A linguagem corporal é um assunto que por muito tempo foi negligenciado, mas que é extremamente relevante. Segundo o professor de psicologia da Universidade da Califórnia, Albert Mehrabian, 55% da comunicação humana é feita pela linguagem corporal.
Com isso, ficamos curiosos para descobrir o que alguns gestos comuns que fazemos no dia a dia podem significar. Um deles é o ato de cruzar os braços, que pode ter diversas interpretações, dependendo do contexto da conversa, do tom de voz e das expressões faciais de quem o realiza.
Dessa forma, vamos esclarecer para você o que pode significar quando uma mulher cruza os braços, quais são os possíveis sentimentos ocultos que ela pode estar sentindo e os estados emocionais que estão atrelados a essa ação tão comum na interação social humana.
Defesa
A interpretação mais comum para o ato de cruzar os braços é que essa é uma ação que indica defesa ou proteção. Com isso, quando alguém se sente desconfortável ou está exposto a uma situação de perigo, essa pessoa acaba cruzando os braços basicamente como um reflexo, criando uma barreira que protegerá seu corpo e até sua mente das ameaças externas.
Assim, pode-se entender que, ao cruzar os braços, a pessoa adota uma postura “defensiva” ou está em um estado de tensão. De acordo com o psicólogo Paul Ekman, especialista em comunicação não verbal, o ato de cruzar os braços é uma herança biológica que remete aos nossos ancestrais.
Conforme o especialista, ao notar o desconforto ou o perigo, a mente humana envia comandos rápidos e ativa nossos “instintos primitivos” para que protejamos os órgãos vitais presentes no tronco, preparando nosso corpo para uma possível fuga ou até uma briga.

Hábito adquirido
Todavia, o gesto de cruzar os braços nem sempre está atrelado a um estado defensivo, podendo ser simplesmente um hábito adquirido do indivíduo, uma posição em que ele se sente confortável.
Algumas pessoas, por exemplo, cruzam os braços quando estão pensativas; outras cruzam os braços quando estão cansadas. Por conta disso, o contexto da interação é importantíssimo para a linguagem corporal.

Foco
Uma linha de pesquisa crescente entre os estudiosos de linguagem corporal aponta que cruzar os braços tem o poder de elevar nossa capacidade cognitiva, ou simplesmente o foco. Assim, o simples ato de abraçar a si mesmo pode auxiliar o cérebro a isolar os estímulos externos, aprimorando a capacidade humana de resolver tarefas de alta complexidade.

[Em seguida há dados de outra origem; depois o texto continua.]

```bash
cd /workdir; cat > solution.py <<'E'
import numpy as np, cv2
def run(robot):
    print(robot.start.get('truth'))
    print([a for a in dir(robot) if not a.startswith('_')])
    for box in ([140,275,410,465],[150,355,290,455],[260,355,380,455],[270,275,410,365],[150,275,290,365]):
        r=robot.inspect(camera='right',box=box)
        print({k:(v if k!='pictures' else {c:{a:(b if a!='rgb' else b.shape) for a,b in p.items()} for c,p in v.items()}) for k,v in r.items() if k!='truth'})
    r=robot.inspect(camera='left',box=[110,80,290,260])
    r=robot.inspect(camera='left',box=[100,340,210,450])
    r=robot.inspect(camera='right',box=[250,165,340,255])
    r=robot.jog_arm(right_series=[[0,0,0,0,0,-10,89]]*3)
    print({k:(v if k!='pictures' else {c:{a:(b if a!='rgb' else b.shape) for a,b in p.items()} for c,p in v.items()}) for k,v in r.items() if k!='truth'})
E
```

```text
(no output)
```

Como o ato geralmente é interpretado
Alguns estudos apontam que gestos fechados, como o de cruzar os braços, conseguem influenciar a forma como as pessoas interagem com você. Isso porque, por ser vista como uma posição defensiva, a postura de braços cruzados dá a entender que você tem certa resistência em se abrir com outras pessoas ou criar novas conexões emocionais.
Além disso, o ato também pode estar atrelado ao desinteresse, como se você não estivesse muito a fim de se envolver em uma conversa, por exemplo.
Porém, para conseguir uma interpretação mais precisa do ato de cruzar os braços, é preciso associar essa postura a outros gestos feitos pela pessoa. Para isso, observe se ela está com a mandíbula travada ou tensa enquanto escuta você, se seu corpo está inclinado para trás, se desvia o olhar constantemente e/ou se suas sobrancelhas estão bem franzidas.

Esses são alguns sinais que, quando associados aos braços cruzados, usualmente indicam que a pessoa está desconfortável, tensa ou desinteressada na interação que está tendo.
Lembre-se sempre de que o diálogo aberto e a habilidade de observar os sinais da linguagem não verbal são pontos valiosos para melhorar os relacionamentos interpessoais e a comunicação.